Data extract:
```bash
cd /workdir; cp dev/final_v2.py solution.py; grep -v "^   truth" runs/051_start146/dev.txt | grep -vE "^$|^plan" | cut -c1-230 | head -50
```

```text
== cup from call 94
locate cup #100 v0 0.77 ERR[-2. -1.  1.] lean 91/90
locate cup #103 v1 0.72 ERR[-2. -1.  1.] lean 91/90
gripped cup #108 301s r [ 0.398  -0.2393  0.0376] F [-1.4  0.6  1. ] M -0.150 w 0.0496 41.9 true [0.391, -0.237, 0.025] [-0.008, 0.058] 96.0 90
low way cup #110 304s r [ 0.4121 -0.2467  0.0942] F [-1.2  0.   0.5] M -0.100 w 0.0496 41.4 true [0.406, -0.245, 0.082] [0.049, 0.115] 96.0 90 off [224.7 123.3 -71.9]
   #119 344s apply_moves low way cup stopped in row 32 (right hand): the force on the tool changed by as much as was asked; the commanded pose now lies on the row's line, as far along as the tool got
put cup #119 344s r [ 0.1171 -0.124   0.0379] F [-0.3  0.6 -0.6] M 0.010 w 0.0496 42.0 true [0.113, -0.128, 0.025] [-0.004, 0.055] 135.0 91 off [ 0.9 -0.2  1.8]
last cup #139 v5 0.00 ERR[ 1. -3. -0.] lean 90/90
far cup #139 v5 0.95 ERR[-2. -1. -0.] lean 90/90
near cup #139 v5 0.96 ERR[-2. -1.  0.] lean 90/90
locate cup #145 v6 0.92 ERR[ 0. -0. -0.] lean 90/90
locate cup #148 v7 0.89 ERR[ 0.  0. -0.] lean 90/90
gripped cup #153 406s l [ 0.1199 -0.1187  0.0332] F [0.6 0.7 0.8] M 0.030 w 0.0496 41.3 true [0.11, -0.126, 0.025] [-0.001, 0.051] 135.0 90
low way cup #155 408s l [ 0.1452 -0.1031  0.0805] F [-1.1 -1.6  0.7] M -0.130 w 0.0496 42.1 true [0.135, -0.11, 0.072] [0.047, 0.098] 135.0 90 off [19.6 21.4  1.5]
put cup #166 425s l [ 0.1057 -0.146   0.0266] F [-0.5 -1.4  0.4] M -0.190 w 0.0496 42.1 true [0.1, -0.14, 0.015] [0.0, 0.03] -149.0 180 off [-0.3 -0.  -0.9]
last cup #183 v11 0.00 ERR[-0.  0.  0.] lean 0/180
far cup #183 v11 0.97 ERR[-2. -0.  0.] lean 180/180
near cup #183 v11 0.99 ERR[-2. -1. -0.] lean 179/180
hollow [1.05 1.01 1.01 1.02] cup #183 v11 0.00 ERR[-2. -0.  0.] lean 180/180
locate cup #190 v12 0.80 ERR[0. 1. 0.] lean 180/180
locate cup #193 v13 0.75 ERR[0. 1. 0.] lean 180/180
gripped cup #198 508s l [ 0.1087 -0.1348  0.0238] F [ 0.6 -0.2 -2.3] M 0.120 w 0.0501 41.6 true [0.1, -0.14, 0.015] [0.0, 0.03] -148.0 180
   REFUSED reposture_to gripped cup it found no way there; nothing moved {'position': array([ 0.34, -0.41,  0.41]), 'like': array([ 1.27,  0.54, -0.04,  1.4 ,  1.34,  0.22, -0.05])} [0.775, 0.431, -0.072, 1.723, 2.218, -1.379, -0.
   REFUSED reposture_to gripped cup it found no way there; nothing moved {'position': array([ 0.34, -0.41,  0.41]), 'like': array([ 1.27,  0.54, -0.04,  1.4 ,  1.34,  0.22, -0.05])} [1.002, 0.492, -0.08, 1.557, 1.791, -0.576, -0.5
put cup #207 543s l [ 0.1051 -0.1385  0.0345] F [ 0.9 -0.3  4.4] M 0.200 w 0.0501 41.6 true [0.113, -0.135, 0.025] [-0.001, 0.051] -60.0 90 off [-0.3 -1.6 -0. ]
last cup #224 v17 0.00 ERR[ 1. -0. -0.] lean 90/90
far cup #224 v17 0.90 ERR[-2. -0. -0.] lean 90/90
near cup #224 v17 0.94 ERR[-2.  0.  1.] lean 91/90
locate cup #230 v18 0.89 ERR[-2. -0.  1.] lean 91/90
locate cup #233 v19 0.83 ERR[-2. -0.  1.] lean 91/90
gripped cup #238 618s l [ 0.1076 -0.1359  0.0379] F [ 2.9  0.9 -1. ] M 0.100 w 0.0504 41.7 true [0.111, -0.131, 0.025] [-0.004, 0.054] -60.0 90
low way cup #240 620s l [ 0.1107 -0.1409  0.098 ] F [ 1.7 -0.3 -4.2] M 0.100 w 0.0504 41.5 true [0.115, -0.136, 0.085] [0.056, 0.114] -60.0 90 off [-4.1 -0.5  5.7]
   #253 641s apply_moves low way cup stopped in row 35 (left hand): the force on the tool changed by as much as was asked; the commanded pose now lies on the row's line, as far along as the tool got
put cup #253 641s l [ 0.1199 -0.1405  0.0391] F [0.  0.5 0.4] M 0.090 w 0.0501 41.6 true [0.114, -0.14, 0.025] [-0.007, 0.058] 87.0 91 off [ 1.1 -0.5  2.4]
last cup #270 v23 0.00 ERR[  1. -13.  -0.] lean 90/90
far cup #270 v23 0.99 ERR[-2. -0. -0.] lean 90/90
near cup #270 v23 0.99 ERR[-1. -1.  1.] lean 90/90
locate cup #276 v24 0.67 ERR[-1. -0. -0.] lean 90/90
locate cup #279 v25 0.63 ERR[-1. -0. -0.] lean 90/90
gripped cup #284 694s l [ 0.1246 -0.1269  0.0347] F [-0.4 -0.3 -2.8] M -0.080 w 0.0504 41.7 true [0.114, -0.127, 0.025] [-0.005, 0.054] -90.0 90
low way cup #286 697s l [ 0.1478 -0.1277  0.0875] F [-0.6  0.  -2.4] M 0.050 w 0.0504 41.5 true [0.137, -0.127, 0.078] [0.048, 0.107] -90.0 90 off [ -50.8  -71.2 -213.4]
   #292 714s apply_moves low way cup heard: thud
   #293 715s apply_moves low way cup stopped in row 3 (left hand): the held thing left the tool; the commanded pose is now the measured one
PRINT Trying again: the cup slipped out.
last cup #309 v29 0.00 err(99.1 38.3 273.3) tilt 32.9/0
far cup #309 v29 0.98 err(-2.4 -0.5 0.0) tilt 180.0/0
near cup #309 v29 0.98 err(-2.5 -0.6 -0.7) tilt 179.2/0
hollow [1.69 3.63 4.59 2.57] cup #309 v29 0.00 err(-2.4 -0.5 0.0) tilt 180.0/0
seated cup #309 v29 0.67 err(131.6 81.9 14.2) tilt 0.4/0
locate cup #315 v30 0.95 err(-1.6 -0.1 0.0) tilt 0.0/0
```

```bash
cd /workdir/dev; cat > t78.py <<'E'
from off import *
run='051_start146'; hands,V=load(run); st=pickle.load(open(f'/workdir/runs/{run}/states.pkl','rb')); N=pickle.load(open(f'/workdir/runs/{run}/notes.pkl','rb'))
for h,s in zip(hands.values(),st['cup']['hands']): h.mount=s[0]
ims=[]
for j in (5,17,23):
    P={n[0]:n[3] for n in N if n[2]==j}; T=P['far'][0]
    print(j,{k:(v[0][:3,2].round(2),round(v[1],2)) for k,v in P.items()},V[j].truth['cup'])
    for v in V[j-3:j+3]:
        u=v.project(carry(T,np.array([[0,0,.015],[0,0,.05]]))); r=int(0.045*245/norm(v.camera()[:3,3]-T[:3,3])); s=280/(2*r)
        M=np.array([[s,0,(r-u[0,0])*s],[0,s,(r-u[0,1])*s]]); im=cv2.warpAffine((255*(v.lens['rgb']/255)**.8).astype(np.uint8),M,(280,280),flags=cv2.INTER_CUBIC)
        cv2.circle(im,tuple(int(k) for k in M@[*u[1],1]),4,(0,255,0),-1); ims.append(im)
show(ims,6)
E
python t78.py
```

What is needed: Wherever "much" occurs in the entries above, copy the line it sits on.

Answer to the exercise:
   #119 344s apply_moves low way cup stopped in row 32 (right hand): the force on the tool changed by as much as was asked; the commanded pose now lies on the row's line, as far along as the tool got
   #253 641s apply_moves low way cup stopped in row 35 (left hand): the force on the tool changed by as much as was asked; the commanded pose now lies on the row's line, as far along as the tool got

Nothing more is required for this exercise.